Posted: Tue, 14 Mar 2023 07:00:00 GMT [source]

That’s because your traffic is anonymous and there is no way for a company to identify and contact visitors who visited their website. In fact, you can ‘bake’ this function right into the chatbot’s chat window with an option clearly labeled ‘get a free refund’. And of course, in the same way, a chatbot can make a refund, it can also process item exchanges as well. Sometimes, the only thing standing between you and a sale is a customer’s inability to perform a simple action themselves in order to find what they want and make a buying decision. For example, PVR Cinemas own one of the largest chains of movie theatres in India. And on their website, you’ll find a chatbot that helps visitors quickly book movie tickets, view offers, and leave feedback.

  • Additionally, they can proactively reach out to your customer to offer support.
  • Both the benefits and the limitations of chatbots reside within the AI and the data that drive them.
  • And to interact like a human, conversational AI uses large amounts of data, machine learning, deep learning, and NLP (Natural Language Processing).

Your customers expect high levels of service, which is why only the most powerful AI-based solutions will be suitable in this capacity. Your AI solution will feed off the data it gathers from customers, developing its understanding of consumer queries and honing the service it delivers. The conversational AI application will also serve as a valuable data resource for you and your business. Statistics show that customers are certainly warming to the idea of AI-based technology, provided that this tech provides a high level of service and is deployed responsibly.

examples of conversational ai

Usually offering little other than a source of frustration for visitors, these chatbots are infamously repetitive and tedious to navigate. Rule based chatbots do have some advantages over AI, machine learning chatbots but they also have short comings that need to be fully considered. Generally speaking, chatbots do not have a history of being used for hacking purposes.

examples of conversational ai

Like most of the chatbots in this article, Bard was designed to compete with ChatGPT. So far, Google Bard is at an experimental stage, so we have yet to learn much about what the AI chatbot can accomplish or how much of a competitor it will become for ChatGPT or other AI-based conversational chatbots. Known as the “ChatGPT with superpowers,” ChatSonic is an innovative AI-based conversational chatbot built by Writesonic.
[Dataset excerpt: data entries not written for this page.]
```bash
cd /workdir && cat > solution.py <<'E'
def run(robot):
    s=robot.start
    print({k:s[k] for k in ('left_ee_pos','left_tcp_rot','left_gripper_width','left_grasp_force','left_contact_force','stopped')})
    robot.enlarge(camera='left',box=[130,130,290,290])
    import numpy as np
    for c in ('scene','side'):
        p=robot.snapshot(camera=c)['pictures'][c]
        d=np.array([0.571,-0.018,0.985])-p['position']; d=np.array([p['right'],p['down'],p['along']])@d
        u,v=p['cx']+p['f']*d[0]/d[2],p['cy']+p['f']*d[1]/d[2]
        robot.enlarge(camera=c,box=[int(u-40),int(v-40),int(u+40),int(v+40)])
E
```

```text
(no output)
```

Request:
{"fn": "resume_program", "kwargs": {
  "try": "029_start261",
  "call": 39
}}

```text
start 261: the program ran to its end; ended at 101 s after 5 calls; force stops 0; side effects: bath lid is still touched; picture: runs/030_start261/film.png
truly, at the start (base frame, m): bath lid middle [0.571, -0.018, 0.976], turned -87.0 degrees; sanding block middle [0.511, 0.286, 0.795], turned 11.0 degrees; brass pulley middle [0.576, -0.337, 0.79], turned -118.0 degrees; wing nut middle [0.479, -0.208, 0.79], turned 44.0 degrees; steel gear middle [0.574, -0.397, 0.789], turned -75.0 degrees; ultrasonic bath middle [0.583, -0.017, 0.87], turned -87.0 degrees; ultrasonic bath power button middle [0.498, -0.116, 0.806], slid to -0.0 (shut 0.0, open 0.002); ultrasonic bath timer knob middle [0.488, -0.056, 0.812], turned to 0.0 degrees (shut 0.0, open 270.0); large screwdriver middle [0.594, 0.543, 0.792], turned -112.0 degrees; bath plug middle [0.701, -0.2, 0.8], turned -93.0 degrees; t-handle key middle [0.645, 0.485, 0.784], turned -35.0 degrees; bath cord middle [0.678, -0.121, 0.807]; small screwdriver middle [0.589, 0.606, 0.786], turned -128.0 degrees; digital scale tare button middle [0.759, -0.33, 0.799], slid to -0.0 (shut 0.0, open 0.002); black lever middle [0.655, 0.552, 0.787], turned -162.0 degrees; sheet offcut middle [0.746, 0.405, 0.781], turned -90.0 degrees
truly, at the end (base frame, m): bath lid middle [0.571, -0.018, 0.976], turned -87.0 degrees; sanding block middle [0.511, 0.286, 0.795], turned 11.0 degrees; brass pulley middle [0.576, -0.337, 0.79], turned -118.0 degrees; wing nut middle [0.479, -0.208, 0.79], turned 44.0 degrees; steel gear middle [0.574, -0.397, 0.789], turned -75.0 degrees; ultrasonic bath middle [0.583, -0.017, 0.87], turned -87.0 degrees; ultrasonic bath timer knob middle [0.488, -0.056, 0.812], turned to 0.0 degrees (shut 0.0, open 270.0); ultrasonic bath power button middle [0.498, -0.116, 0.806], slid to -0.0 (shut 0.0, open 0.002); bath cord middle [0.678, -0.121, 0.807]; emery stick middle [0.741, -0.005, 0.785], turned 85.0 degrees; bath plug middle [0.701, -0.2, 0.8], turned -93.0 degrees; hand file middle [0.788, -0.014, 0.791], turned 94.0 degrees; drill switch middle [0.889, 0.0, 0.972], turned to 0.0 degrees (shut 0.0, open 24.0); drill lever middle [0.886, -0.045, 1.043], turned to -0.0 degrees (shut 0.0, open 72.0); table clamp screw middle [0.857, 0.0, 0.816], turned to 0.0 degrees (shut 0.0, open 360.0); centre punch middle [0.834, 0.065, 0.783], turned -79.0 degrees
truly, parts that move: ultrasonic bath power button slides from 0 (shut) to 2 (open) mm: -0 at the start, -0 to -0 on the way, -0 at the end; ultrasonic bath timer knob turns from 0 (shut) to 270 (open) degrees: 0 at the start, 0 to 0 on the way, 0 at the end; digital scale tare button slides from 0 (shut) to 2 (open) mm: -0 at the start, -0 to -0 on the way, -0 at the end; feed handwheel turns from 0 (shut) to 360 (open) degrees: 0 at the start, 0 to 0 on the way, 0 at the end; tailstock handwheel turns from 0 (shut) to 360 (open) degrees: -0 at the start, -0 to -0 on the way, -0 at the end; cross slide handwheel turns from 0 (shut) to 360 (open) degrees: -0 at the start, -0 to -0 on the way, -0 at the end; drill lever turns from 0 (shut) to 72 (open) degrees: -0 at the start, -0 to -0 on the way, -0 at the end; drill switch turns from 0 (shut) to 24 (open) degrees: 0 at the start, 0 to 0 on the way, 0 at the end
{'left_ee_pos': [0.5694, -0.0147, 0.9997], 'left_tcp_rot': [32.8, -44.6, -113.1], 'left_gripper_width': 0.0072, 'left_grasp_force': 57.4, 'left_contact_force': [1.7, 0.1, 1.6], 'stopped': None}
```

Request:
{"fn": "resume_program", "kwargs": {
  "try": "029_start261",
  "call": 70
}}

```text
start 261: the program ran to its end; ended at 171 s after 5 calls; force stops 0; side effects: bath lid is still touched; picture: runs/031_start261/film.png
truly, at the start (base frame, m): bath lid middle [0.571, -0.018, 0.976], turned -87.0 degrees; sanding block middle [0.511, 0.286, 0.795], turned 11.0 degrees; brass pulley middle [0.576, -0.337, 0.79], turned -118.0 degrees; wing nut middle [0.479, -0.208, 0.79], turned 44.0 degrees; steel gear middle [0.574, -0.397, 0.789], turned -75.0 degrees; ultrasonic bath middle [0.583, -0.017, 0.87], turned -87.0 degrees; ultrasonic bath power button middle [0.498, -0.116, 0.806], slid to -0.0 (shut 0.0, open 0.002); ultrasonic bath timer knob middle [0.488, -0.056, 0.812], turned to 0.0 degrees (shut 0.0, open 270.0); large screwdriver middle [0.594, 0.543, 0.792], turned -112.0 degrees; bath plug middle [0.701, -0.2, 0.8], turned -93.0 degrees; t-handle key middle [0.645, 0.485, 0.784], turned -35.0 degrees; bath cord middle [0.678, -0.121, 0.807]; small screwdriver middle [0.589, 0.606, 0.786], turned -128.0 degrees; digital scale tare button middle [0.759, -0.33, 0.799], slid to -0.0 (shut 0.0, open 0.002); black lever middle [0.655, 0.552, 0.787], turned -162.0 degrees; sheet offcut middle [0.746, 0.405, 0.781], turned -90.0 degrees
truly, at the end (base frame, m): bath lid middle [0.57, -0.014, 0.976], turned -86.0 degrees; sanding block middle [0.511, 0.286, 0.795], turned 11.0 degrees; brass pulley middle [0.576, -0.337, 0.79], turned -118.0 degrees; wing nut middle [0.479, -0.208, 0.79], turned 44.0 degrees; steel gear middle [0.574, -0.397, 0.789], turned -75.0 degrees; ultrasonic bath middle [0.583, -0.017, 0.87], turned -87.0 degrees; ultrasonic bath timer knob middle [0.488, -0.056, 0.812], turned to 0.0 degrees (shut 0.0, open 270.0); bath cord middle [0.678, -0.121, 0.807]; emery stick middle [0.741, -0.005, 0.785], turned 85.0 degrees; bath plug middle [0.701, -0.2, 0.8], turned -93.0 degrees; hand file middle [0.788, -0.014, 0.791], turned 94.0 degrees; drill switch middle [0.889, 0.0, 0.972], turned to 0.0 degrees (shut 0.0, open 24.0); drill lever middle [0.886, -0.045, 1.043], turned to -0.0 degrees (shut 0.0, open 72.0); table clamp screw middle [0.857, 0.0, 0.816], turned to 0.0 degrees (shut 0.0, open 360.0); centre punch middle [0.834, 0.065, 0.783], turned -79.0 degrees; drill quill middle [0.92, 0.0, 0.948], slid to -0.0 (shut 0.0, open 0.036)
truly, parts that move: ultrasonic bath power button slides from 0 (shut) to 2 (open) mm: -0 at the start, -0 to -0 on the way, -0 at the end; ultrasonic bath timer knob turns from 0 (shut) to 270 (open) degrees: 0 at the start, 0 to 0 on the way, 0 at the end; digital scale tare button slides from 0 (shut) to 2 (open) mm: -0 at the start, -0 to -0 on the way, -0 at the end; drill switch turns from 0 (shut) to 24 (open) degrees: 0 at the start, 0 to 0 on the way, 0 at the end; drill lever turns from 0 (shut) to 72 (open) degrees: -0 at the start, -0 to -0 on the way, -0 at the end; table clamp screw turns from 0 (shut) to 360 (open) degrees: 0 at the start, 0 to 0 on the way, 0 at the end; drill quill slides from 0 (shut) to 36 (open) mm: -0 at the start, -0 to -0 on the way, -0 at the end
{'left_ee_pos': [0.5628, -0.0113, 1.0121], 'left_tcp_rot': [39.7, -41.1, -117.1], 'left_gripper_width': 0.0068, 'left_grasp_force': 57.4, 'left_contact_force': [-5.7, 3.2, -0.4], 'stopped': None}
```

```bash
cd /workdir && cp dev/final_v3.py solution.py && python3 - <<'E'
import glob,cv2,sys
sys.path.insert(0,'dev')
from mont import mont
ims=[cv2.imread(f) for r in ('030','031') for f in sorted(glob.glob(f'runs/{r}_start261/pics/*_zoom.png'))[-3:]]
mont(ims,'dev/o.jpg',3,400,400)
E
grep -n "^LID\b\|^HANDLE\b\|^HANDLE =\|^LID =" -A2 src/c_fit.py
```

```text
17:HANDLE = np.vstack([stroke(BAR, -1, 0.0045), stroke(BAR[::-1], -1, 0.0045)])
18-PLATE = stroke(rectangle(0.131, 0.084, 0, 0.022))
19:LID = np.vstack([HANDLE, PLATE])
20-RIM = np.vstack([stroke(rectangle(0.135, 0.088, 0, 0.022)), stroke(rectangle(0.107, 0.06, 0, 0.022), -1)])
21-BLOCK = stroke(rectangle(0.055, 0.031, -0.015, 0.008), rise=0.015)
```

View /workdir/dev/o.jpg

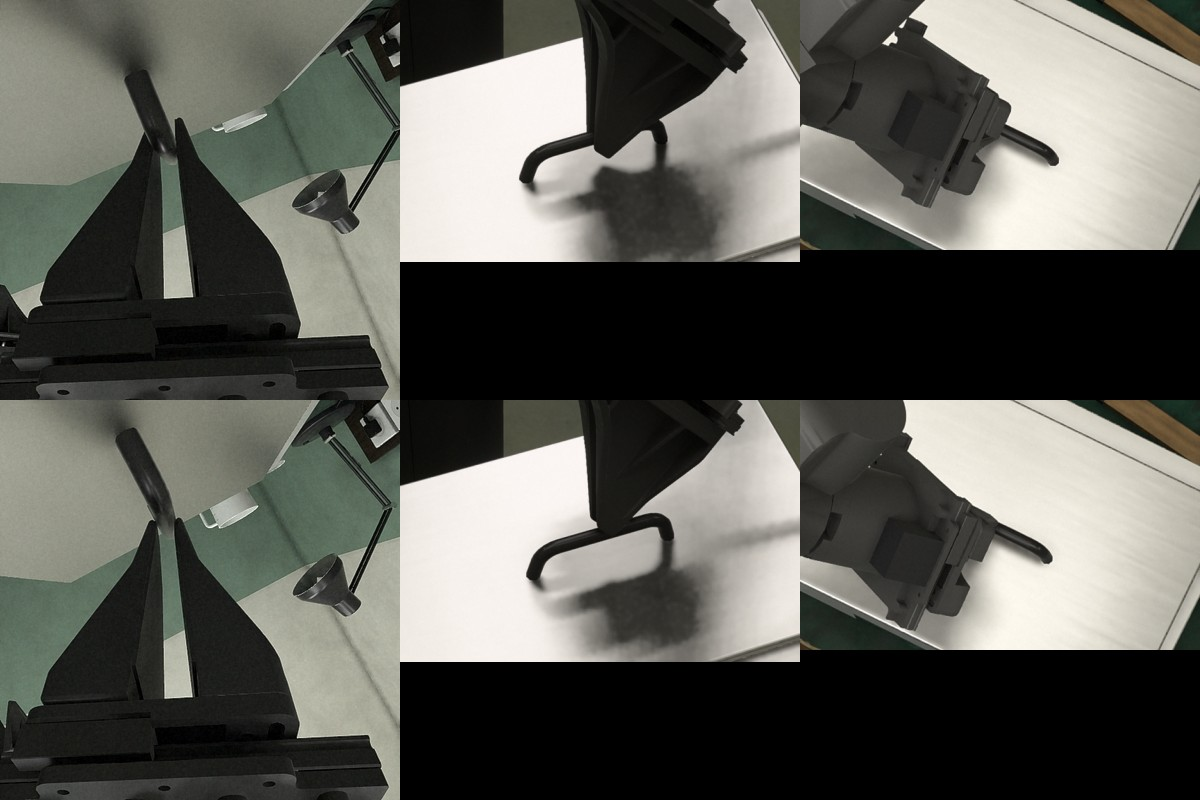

Conversational AI certainly provides better customer service compared to chatbots. Moreover, AI-powered virtual agents can share sales lead recommendations with employees. ‍The critical component of conversational AI is its use of natural language understanding (NLU). We predict that 20% of customer service will be handled by conversational AI agents in 2022. And Juniper Research forecasts that approximately $12 billion in retail revenue will be driven by conversational AI in 2023.

What is the difference between a chatbot and a digital assistant?

The main difference between virtual assistants and chatbots is their AI capabilities. Due to advanced NLU, IVAs can automate both complicated and repetitive tasks. On the other hand, rule-based chatbots are associated with easier deployment. Therefore, they tend to be economic customer service automation tools.